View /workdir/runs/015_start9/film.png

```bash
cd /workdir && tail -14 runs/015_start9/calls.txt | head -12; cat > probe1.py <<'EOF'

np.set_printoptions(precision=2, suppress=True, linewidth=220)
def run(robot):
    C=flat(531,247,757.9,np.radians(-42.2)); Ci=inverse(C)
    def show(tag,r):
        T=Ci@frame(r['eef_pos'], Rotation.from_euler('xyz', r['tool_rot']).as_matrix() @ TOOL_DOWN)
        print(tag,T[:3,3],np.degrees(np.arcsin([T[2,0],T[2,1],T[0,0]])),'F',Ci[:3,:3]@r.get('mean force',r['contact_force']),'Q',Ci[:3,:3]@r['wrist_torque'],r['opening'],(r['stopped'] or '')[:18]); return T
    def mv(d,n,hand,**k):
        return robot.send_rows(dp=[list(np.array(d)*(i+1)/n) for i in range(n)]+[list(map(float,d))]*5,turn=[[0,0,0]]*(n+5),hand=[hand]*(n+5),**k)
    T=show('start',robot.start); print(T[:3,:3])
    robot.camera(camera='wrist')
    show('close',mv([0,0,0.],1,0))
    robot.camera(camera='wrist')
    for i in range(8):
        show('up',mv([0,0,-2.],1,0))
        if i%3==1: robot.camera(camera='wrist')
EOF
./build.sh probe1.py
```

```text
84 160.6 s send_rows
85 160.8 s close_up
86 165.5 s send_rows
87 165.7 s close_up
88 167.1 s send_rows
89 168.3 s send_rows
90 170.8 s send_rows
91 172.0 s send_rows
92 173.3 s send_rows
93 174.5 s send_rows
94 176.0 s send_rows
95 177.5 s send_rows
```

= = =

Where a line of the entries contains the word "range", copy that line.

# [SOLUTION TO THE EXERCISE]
        return robot.send_rows(dp=[list(np.array(d)*(i+1)/n) for i in range(n)]+[list(map(float,d))]*5,turn=[[0,0,0]]*(n+5),hand=[hand]*(n+5),**k)
    for i in range(8):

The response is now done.